Jury frowned. “But, my God, that would mean John-Joy would have been—” Jury gazed at Melrose; he would have laughed, had the implications
of what Plant was saying not been so awful—“would have been
Lord Baltimore?

“That's the idea, yes.”

Wiggins said, “But John-Joy died DSMP.”

Melrose nodded. “Consequently, if there's a relationship between him and Philip Calvert's
father,
the title would pass to him, to Calvert's father, and consequently to Philip Calvert; and again, if a relationship can be shown between Calvert and Muldare, thence to Patrick Muldare. I think Beverly Brown discovered these old records, and possibly more to show that there was another son—that Charles had other issue. And eventually, Calvert, Philip, and Calvert-Muldare, Patrick, were the result. And my guess is that Philip was next in line, after John-Joy.”

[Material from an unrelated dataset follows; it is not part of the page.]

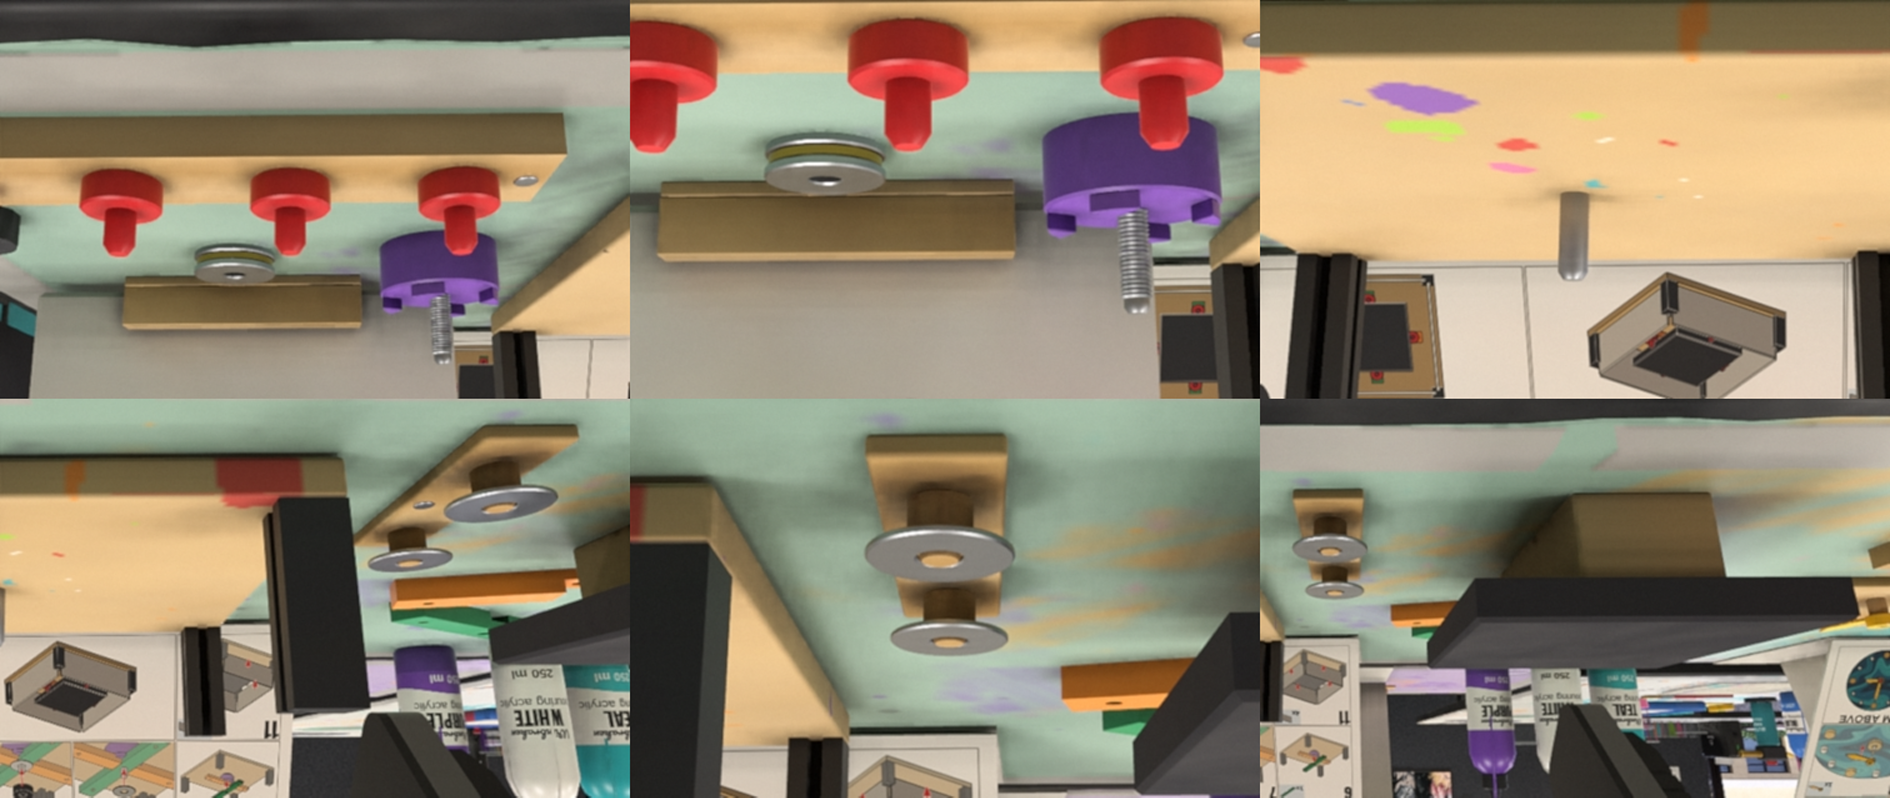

Jury frowned. “And why is that your guess?”

“Well, that's pretty simple, Superintendent.” He paused, and added, “Because they're both
dead
.”

Jury got up. “Excuse me for a minute.” He held up the empty pitcher. “I need a drink.”

 • • • 

No,
thought Jury.

He leaned against the bar, looking blindly up at the TV screen while the guitarist whined nasally about friends and betrayal.

There were many times in his work when he'd been surprised, even one or two times when he'd hated being faced with a particular person's being the guilty one. But this was the first time he found himself adamantly refusing to believe it.

He pictured the two of them, sitting there in Oriole Park, beneath that glazed blue sky. And Jury supposed that darkness fell even there.

I never grew up
.

 • • • 

Jury set the fresh pitcher on the table, and said, “Pat Muldare couldn't have killed them. Not the type.”

Wiggins's mouth dropped open. “The
type,
sir?”

Jury ignored this. “Beverly Brown was murdered because she came across this information? Is that what you think?”

“Not necessarily.”

Jury looked a question.

“Anyone who could execute such an elaborate forgery as an entire—or near-entire—
story
could surely do something as simple as a birth certificate and fiddle an old ledger.”

“But
why?
” asked Wiggins.

Jury said, “Given what I've heard about Beverly Brown—for revenge. Or even, God help us, as a joke. What if she convinced poor old John-Joy
he was one of the barons Baltimore and gave him this certificate to prove it?”

“Revenge?”

Jury shook his head. “Patrick Muldare. I think she got dumped, frankly. I don't think a man would dump Beverly without taking a big chance. And knowing he would give his eye teeth for
something,
as he put it, ‘glittery, stagy, Hollywood' . . .”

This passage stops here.